Pollan’s content is solid, if occasionally undersourced, but his prose is not for everyone. Witness this description of a drive into rural North Carolina:
The coastal plain of North Carolina is one of the sacrifice zones that Big Hog has consecrated to industrial pork production, a business that shrinks the number of farms in a region even as it massively expands the population of pigs. Long before I registered the pheromones of barbecue, occasional passages of less winning animal odors assailed my nostrils as I navigated the gray roads leading into Ayden.

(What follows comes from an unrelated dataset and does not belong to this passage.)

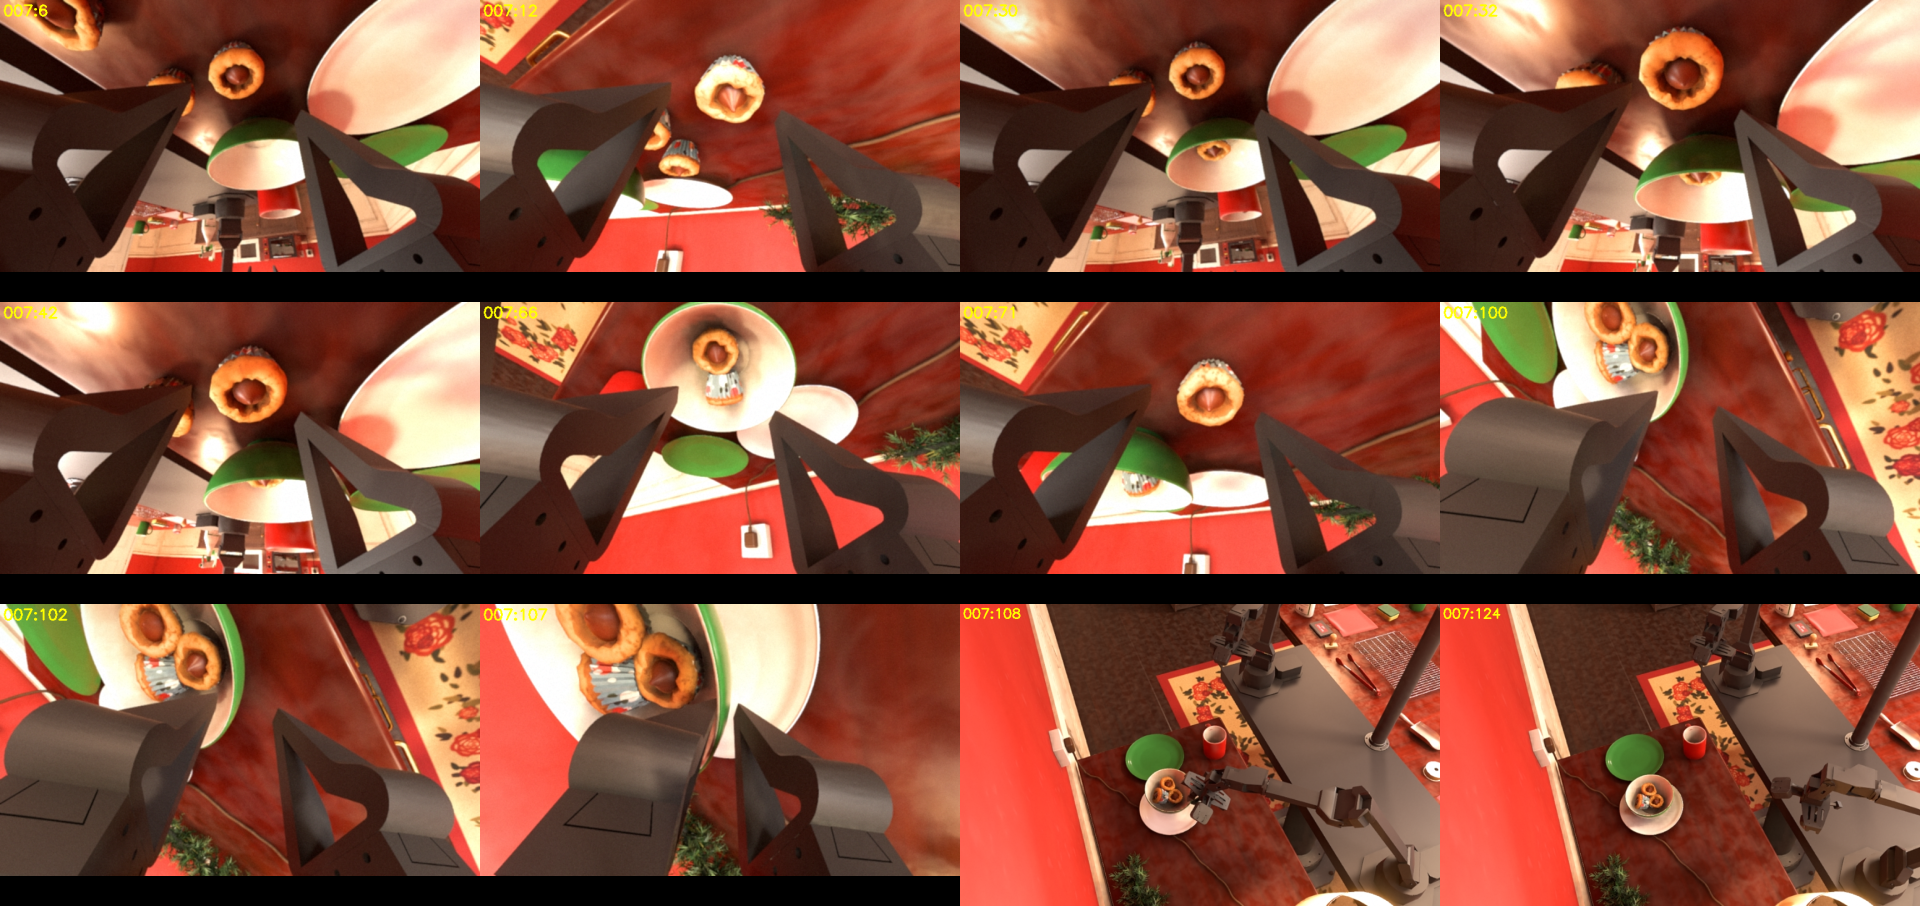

Tone and style are highly subjective things, but I find this passage overwrought and bombastic without telling me much of value. Factory farms stink. Film at 11. Spare me the “pheromones” stuff unless you really want to do dirty things to hogs, and in that case, please leave me (and the hogs) alone.
The whole book includes language like this – Pollan can’t help but reach for the $2 word when a ten-cent one will do, and in the barbecue section in particular it often seems like he’s patronizing his subjects. References to Greek mythology abound as well. An exhortation to the American public to cook more can’t come across as a castigation, and it can’t be in language that readers won’t follow. There’s plenty of good information in here, with material to help change the way you approach food and cooking, if you don’t mind wading through Pollan’s prolix prose to get to it.